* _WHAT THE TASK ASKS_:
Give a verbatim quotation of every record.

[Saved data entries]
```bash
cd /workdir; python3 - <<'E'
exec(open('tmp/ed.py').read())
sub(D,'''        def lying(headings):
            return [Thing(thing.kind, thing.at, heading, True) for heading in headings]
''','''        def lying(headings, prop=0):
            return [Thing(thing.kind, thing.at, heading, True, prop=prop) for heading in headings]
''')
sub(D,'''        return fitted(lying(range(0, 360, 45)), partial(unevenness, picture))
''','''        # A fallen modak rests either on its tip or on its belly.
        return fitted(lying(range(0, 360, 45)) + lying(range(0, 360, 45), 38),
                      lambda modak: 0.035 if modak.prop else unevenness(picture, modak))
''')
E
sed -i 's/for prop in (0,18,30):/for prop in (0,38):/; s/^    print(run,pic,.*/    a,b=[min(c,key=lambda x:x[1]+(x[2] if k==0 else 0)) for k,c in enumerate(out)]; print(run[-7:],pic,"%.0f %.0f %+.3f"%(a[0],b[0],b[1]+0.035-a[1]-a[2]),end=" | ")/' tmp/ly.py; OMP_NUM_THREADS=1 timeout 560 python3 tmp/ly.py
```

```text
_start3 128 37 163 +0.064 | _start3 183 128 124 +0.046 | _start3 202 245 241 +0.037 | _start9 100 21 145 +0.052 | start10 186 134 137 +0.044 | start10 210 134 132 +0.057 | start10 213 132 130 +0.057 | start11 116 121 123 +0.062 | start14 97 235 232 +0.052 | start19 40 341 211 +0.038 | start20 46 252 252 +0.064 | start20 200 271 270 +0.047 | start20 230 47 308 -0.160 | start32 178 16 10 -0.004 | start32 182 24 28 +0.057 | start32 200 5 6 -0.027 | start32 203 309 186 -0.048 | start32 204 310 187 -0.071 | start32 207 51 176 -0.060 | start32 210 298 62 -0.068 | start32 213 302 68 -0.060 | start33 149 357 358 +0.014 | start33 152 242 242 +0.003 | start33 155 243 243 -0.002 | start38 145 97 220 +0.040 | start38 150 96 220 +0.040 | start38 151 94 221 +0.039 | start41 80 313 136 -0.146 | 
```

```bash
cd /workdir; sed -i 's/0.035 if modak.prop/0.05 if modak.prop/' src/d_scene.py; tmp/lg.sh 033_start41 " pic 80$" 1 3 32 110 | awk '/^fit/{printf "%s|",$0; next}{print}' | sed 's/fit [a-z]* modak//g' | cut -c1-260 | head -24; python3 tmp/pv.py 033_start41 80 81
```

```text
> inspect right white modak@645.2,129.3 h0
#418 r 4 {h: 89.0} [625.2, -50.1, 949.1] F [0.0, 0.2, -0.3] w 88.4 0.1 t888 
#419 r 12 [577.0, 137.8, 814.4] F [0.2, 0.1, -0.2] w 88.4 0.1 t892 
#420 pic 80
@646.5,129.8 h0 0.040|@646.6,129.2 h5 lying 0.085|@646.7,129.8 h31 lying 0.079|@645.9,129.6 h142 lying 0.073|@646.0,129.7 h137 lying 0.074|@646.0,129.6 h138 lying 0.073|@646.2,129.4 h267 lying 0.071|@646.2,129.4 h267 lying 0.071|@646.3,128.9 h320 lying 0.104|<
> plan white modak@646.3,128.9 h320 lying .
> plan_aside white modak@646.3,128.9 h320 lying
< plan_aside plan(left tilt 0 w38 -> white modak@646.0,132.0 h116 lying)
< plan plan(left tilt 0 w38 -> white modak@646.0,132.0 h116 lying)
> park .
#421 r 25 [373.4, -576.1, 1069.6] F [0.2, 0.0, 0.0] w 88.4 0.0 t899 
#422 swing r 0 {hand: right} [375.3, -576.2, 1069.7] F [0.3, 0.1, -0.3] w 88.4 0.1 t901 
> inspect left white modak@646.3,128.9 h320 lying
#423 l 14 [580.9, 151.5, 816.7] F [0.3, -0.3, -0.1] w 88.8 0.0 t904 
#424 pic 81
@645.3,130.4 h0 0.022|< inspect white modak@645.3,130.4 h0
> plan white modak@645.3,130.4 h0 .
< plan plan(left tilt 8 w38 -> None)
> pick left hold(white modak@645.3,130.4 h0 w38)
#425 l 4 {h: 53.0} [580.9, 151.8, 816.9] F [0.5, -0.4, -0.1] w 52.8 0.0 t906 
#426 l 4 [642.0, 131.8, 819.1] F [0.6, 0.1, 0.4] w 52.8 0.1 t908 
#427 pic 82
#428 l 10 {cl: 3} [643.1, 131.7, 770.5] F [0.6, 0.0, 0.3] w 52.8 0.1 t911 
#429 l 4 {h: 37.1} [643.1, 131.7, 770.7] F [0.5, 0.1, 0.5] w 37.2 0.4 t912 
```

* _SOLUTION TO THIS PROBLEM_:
```bash
cd /workdir; python3 - <<'E'
exec(open('tmp/ed.py').read())
sub(D,'''        def lying(headings):
            return [Thing(thing.kind, thing.at, heading, True) for heading in headings]
''','''        def lying(headings, prop=0):
            return [Thing(thing.kind, thing.at, heading, True, prop=prop) for heading in headings]
''')
sub(D,'''        return fitted(lying(range(0, 360, 45)), partial(unevenness, picture))
''','''        # A fallen modak rests either on its tip or on its belly.
        return fitted(lying(range(0, 360, 45)) + lying(range(0, 360, 45), 38),
                      lambda modak: 0.035 if modak.prop else unevenness(picture, modak))
''')
E
sed -i 's/for prop in (0,18,30):/for prop in (0,38):/; s/^    print(run,pic,.*/    a,b=[min(c,key=lambda x:x[1]+(x[2] if k==0 else 0)) for k,c in enumerate(out)]; print(run[-7:],pic,"%.0f %.0f %+.3f"%(a[0],b[0],b[1]+0.035-a[1]-a[2]),end=" | ")/' tmp/ly.py; OMP_NUM_THREADS=1 timeout 560 python3 tmp/ly.py
```

```text
_start3 128 37 163 +0.064 | _start3 183 128 124 +0.046 | _start3 202 245 241 +0.037 | _start9 100 21 145 +0.052 | start10 186 134 137 +0.044 | start10 210 134 132 +0.057 | start10 213 132 130 +0.057 | start11 116 121 123 +0.062 | start14 97 235 232 +0.052 | start19 40 341 211 +0.038 | start20 46 252 252 +0.064 | start20 200 271 270 +0.047 | start20 230 47 308 -0.160 | start32 178 16 10 -0.004 | start32 182 24 28 +0.057 | start32 200 5 6 -0.027 | start32 203 309 186 -0.048 | start32 204 310 187 -0.071 | start32 207 51 176 -0.060 | start32 210 298 62 -0.068 | start32 213 302 68 -0.060 | start33 149 357 358 +0.014 | start33 152 242 242 +0.003 | start33 155 243 243 -0.002 | start38 145 97 220 +0.040 | start38 150 96 220 +0.040 | start38 151 94 221 +0.039 | start41 80 313 136 -0.146 | 
```

```bash
cd /workdir; sed -i 's/0.035 if modak.prop/0.05 if modak.prop/' src/d_scene.py; tmp/lg.sh 033_start41 " pic 80$" 1 3 32 110 | awk '/^fit/{printf "%s|",$0; next}{print}' | sed 's/fit [a-z]* modak//g' | cut -c1-260 | head -24; python3 tmp/pv.py 033_start41 80 81
```

```text
> inspect right white modak@645.2,129.3 h0
#418 r 4 {h: 89.0} [625.2, -50.1, 949.1] F [0.0, 0.2, -0.3] w 88.4 0.1 t888 
#419 r 12 [577.0, 137.8, 814.4] F [0.2, 0.1, -0.2] w 88.4 0.1 t892 
#420 pic 80
@646.5,129.8 h0 0.040|@646.6,129.2 h5 lying 0.085|@646.7,129.8 h31 lying 0.079|@645.9,129.6 h142 lying 0.073|@646.0,129.7 h137 lying 0.074|@646.0,129.6 h138 lying 0.073|@646.2,129.4 h267 lying 0.071|@646.2,129.4 h267 lying 0.071|@646.3,128.9 h320 lying 0.104|<
> plan white modak@646.3,128.9 h320 lying .
> plan_aside white modak@646.3,128.9 h320 lying
< plan_aside plan(left tilt 0 w38 -> white modak@646.0,132.0 h116 lying)
< plan plan(left tilt 0 w38 -> white modak@646.0,132.0 h116 lying)
> park .
#421 r 25 [373.4, -576.1, 1069.6] F [0.2, 0.0, 0.0] w 88.4 0.0 t899 
#422 swing r 0 {hand: right} [375.3, -576.2, 1069.7] F [0.3, 0.1, -0.3] w 88.4 0.1 t901 
> inspect left white modak@646.3,128.9 h320 lying
#423 l 14 [580.9, 151.5, 816.7] F [0.3, -0.3, -0.1] w 88.8 0.0 t904 
#424 pic 81
@645.3,130.4 h0 0.022|< inspect white modak@645.3,130.4 h0
> plan white modak@645.3,130.4 h0 .
< plan plan(left tilt 8 w38 -> None)
> pick left hold(white modak@645.3,130.4 h0 w38)
#425 l 4 {h: 53.0} [580.9, 151.8, 816.9] F [0.5, -0.4, -0.1] w 52.8 0.0 t906 
#426 l 4 [642.0, 131.8, 819.1] F [0.6, 0.1, 0.4] w 52.8 0.1 t908 
#427 pic 82
#428 l 10 {cl: 3} [643.1, 131.7, 770.5] F [0.6, 0.0, 0.3] w 52.8 0.1 t911 
#429 l 4 {h: 37.1} [643.1, 131.7, 770.7] F [0.5, 0.1, 0.5] w 37.2 0.4 t912 
```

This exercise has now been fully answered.